The above is shown with controls (except Warden). The IAA HDPE elements had a smooth film with no clogging occurrences. Both on the K5 as well as the Saddleback elements occurred with clogging. The Warden bio elements also had a smooth biofilm formation, but a bit of a tendency to clogging, though significantly less than the K5 and Saddleback bodies.

Other observations:

There has been seen break-up of certain extruded bio-elements. One case was IAA PP bio elements at Grieg Seafood and MOWI, Canada. This can be because of extrusion mal functioning; it can be storage in sub-zero temperatures over prolonged periods or physical impact pressures.

Another example of bio film break-up is the K 5 at SAF, Switzerland. It does not seem to happen with PE or HDPE.

Conclusions:

Different plastic materials have distinctive characteristics in connection with nitrifying bacteria’s ability to adhere to the surface.

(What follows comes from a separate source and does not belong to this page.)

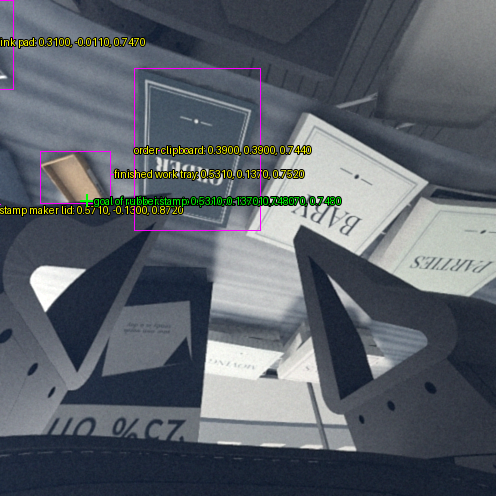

With same plastic material, there seem to be a difference in adhesion depending on the element being extruded or injection molded, with least adhesion with the latter.

Some bio elements clog up easier than others. This has implications in reduced active surface area. It has also implications in that there is chance of anaerobic niches. Finally, it can host Geosmin and MIB producing bacteria.

Bio elements with Carbon Black should be always avoided.

Bio elements should not be added chalk or other additives to adjust density. If that is the case, the bio elements must be assessed before adding to bioreactors.

There seem to be little difference in PP, PE and HDPE. PP has a density of 0.92 and will be suitable for freshwater situations. HDPE has a density od 0.98 and is suitable for saltwater. All materials can, however, be used in freshwater.